La sociedad “moderna” no está preparada para el atropello de un cervatillo, pero transige con el dolor de los congéneres

¿Deben mostrarse las imágenes más explícitas…? La respuesta afirmativa no debe comprometer ciertas franjas protegidas ni implica la tentación del amarillismo, pero representa un ejercicio de verdad y de responsabilidad. La presión de la opinión pública en su indignación y en sus terminales mediáticas estimula el posicionamiento político. No hubiera sido necesario conocer al detalle los crímenes contra la humanidad para cuestionar la estrategia sarcástica de Europa —ayudar a Ucrania con una mano, pagar a Putin con la otra—, pero la indignación de la barbarie ha suscitado un nuevo criterio de sensibilidad y hasta una diferente posición geopolítica, más allá de haberse reunido —amontonado— las pruebas que convierten a Vladímir Putin en un criminal de guerra y que acaso pueden deteriorar su reputación doméstica.

La solución moscovita de convertir la barbarie de Bucha y de otras ciudades en un montaje de la propaganda occidental implica un ejercicio excesivo de credulidad y subestima el deterioro en la moral de los propios soldados rusos. Los comandos del terror no identifican a todos ellos. Y sí han llevado la guerra a un límite del que no podemos ocultarnos. Una familia masacrada. Una fosa común. O la imagen de una mano que se aferra a un crucifijo. O un parque infantil cuyas atracciones dan vueltas con la inercia misma de los bombardeos. Explícitas o implícitas, las imágenes de la guerra de Ucrania y las atrocidades derivadas no es que puedan o no perturbarnos. Es que deben hacerlo hasta las entrañas.
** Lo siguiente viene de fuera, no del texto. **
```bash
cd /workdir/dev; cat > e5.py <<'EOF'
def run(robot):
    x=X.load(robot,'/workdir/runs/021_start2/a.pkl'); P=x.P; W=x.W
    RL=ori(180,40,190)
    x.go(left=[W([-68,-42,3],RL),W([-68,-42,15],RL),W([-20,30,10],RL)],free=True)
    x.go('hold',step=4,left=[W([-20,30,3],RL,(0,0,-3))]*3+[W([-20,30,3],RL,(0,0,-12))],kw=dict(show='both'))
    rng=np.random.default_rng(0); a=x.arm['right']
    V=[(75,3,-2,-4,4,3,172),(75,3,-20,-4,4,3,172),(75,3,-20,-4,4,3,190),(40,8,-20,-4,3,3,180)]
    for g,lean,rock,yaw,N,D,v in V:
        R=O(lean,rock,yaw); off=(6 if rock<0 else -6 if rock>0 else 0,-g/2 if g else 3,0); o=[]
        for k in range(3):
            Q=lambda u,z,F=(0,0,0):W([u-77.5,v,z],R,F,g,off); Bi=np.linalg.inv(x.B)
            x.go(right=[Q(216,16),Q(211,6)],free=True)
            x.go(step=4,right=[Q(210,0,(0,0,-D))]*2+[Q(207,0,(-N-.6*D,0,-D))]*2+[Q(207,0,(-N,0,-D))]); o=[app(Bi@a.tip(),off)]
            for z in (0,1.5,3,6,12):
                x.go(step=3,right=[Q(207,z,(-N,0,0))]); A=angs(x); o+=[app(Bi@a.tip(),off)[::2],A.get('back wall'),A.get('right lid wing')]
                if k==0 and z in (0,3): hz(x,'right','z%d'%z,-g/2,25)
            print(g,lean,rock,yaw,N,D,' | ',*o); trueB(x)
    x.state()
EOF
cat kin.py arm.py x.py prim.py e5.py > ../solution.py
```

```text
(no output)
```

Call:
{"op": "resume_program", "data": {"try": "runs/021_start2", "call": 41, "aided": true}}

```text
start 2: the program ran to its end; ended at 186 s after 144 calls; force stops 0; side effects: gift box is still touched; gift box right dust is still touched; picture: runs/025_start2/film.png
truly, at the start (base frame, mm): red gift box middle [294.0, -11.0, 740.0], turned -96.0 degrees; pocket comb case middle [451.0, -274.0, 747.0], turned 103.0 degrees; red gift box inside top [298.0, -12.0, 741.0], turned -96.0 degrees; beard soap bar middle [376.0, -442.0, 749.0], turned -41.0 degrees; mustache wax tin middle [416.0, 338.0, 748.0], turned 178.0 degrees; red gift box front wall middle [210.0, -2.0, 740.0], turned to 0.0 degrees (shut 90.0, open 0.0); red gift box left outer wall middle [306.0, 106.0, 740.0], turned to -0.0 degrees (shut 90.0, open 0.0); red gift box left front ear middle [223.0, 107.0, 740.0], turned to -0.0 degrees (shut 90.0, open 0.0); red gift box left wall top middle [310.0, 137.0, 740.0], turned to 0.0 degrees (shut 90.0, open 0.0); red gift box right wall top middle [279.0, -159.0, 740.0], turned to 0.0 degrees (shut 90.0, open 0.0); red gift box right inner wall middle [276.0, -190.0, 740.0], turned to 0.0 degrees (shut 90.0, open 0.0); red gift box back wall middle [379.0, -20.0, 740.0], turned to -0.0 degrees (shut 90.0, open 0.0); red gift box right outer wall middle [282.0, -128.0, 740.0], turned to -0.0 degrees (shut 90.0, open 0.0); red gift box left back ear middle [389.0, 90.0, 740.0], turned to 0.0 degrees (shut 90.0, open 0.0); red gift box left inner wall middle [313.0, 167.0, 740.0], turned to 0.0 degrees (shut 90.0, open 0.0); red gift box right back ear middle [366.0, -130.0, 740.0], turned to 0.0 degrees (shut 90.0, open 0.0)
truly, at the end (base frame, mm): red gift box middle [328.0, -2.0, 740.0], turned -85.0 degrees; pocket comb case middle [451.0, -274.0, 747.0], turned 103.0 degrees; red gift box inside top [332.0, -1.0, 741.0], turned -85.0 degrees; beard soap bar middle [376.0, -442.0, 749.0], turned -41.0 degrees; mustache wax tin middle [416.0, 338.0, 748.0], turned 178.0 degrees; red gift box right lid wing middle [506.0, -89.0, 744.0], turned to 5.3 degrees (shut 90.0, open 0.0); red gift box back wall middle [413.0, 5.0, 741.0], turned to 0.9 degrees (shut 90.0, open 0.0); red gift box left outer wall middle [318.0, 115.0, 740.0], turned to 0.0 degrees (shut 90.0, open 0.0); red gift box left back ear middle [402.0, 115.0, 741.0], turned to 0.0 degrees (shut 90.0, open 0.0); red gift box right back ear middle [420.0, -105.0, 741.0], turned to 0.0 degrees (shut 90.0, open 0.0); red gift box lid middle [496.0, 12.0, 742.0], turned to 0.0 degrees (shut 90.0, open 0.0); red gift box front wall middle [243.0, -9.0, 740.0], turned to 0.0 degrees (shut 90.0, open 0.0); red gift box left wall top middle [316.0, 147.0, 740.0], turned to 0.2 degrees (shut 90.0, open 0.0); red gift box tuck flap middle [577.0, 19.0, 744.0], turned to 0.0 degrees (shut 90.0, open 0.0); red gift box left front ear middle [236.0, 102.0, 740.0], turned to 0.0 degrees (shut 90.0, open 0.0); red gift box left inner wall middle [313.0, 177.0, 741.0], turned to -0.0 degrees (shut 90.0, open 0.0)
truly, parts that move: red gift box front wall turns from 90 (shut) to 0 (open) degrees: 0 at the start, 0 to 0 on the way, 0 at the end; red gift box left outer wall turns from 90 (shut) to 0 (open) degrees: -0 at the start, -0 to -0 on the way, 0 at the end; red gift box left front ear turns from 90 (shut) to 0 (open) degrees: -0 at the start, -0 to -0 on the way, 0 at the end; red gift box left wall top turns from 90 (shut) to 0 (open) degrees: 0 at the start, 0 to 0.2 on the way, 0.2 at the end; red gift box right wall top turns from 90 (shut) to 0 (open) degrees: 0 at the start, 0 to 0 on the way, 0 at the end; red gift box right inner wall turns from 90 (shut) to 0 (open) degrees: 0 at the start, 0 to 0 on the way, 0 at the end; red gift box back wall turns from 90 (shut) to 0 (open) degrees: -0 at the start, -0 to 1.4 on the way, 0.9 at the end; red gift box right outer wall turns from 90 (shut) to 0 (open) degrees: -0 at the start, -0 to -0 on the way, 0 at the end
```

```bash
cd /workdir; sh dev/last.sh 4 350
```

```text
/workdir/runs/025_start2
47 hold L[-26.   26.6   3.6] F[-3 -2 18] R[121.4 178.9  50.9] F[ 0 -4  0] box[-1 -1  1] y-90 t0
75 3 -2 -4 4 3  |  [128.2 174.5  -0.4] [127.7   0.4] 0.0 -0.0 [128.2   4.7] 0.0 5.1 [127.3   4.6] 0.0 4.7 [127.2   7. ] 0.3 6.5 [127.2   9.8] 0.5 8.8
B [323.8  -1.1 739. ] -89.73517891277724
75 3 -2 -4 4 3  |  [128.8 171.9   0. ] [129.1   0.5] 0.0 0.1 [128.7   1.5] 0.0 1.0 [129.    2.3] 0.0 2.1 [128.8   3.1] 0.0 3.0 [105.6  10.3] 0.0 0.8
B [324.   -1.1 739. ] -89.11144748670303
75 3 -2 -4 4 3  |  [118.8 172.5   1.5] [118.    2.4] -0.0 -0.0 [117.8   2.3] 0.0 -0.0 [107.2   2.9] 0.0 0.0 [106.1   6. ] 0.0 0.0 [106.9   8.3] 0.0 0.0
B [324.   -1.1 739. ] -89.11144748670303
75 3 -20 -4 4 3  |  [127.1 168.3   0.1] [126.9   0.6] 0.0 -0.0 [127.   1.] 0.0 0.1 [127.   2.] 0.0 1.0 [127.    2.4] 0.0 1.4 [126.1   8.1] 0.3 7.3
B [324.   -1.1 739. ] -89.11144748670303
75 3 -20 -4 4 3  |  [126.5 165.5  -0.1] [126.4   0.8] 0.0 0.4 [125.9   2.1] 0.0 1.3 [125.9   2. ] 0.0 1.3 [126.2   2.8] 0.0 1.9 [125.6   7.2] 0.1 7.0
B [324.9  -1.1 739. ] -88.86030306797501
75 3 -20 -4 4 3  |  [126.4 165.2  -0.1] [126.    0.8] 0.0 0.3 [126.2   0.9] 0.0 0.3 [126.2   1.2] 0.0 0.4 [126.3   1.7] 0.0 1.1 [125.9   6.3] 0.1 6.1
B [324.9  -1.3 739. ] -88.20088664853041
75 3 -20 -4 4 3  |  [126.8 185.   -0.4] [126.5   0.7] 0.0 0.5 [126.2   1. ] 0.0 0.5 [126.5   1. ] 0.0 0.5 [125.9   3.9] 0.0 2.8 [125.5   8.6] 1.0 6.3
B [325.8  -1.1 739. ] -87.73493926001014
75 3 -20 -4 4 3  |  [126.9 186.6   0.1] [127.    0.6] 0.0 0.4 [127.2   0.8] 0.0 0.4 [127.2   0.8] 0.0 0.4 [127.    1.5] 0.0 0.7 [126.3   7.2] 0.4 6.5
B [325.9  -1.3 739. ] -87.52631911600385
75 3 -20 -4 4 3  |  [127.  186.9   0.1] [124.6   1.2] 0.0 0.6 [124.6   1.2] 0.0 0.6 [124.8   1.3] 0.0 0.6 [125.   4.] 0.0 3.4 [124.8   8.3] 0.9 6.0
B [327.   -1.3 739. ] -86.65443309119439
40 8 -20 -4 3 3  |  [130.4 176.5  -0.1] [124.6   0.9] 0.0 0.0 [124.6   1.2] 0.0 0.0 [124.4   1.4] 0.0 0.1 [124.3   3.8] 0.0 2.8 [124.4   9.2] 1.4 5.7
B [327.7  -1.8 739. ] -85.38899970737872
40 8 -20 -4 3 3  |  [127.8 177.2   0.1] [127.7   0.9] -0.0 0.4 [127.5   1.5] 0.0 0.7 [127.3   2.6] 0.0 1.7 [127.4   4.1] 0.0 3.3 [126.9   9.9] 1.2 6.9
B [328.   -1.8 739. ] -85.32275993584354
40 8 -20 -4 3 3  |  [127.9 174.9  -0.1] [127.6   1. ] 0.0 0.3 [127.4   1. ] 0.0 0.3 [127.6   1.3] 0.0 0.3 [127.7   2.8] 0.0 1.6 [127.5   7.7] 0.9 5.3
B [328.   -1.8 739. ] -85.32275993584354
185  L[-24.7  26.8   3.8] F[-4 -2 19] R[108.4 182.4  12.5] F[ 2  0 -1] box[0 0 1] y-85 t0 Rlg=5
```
La imagen de una familia exterminada y amontonada en una fosa común de Bucha forma parte de los documentos más atroces de la barbarie. Y no es cuestión de proponer aquí todos los detalles del aquelarre, pero sí los suficientes —los civiles maniatados, una niña pequeña exánime con síntomas de…— para exponer una cuestión que se ha incorporado a la sensibilidad de la opinión pública y al criterio de los medios informativos homologados: ¿deben mostrarse las imágenes más explícitas y pavorosas?